En una situación de grave deterioro de la sanidad pública, o al menos así lo hace pensar una intoxicación que ha matado a más de un centenar de personas, los turnos de vacaciones en centros hospitalarios, gabinetes de Prensa y juzgados han seguido normalmente, como si nada pasara. La sanidad española, autosuficiente ante una intoxicación de la que hace 120 días se desconoce el aceite fundamental, no pide ayuda a la OMS y permite las vacaciones de personal clave que pudiera evitar la supersaturación que han sufrido los hospitales.
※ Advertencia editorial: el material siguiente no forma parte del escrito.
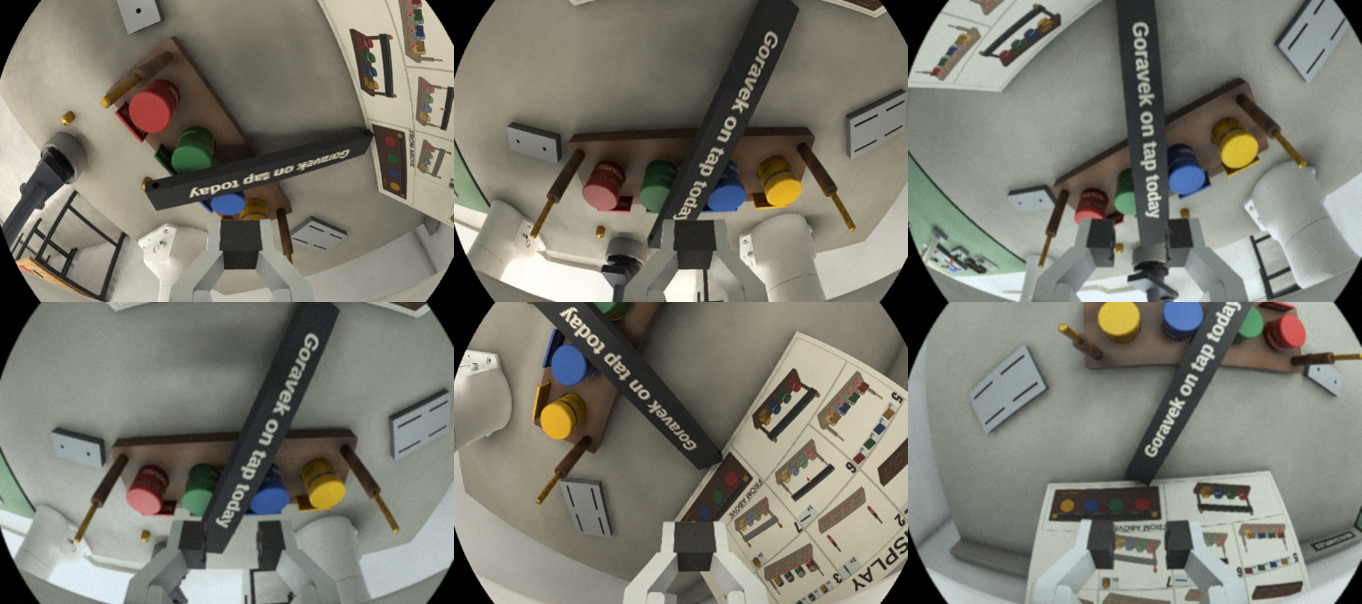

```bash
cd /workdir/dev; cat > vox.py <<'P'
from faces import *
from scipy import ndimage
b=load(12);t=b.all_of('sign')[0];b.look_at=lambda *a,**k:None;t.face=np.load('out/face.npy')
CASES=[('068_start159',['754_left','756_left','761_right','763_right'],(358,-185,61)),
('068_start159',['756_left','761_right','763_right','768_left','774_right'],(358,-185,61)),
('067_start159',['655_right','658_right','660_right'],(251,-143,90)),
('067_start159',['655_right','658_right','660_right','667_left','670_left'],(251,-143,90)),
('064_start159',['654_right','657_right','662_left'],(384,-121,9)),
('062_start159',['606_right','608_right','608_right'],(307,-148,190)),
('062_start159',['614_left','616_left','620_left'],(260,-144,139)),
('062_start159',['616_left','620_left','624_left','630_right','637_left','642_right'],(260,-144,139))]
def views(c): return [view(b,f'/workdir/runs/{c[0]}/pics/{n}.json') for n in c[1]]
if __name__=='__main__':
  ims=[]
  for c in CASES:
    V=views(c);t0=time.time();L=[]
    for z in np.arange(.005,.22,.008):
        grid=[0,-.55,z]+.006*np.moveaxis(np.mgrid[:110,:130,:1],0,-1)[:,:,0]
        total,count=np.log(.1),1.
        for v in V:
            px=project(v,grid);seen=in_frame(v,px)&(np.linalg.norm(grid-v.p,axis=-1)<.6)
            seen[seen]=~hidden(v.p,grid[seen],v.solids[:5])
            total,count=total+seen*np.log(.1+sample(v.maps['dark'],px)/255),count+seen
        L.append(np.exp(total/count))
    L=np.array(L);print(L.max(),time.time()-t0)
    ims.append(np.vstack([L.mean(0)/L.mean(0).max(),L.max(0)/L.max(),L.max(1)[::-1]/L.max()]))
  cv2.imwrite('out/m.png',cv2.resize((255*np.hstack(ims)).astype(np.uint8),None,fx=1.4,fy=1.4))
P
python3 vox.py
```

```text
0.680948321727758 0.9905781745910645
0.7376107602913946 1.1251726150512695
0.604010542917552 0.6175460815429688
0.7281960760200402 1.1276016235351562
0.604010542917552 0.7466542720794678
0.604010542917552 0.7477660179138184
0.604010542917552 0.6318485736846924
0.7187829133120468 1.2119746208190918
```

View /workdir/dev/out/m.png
La inexplicable guerra de cifras respecto al número de fallecimientos habidos durante el proceso del envenamiento pone de relieve el descontrol que la propia Administración sufre en cuanto al seguimiento de la enfermedad. Pero aún resulta más grotesco que tenga que rectificar sus datos a instancias del partido de la oposición y que, como toda excusa, se arguya que aún hay análisis pendientes de efectuar para ver si, efectivamente, un ciudadano murió o no corroído por el tóxico fantasma. De todos es sabido que las autopsias deben realizarse en las veinticuatro horas siguientes al fallecimiento.

Finalmente, y para ponerle el gloria a este rosario alucinante de despropósitos, se somete al consumidor a una guerra de marcas prohibidas, nuevamente autorizadas y vueltas a declarar no recomendables. Surgen aún hoy nuevas marcas sospechosas y al comprador de supermercado se le pone el pelo de punta ante una estantería en la que hoy puede estar felizmente etiquetado, un aceite que mañana las autoridades, las de cualquier laboratorio, pueden considerar no comestible. El goteo de marcas diferentes hace suponer que el propio Ministerio de Comercio ignora cuántos aceites diferentes fabrica cada una de esas empresas, de las que debería conocer al dedillo las actividades.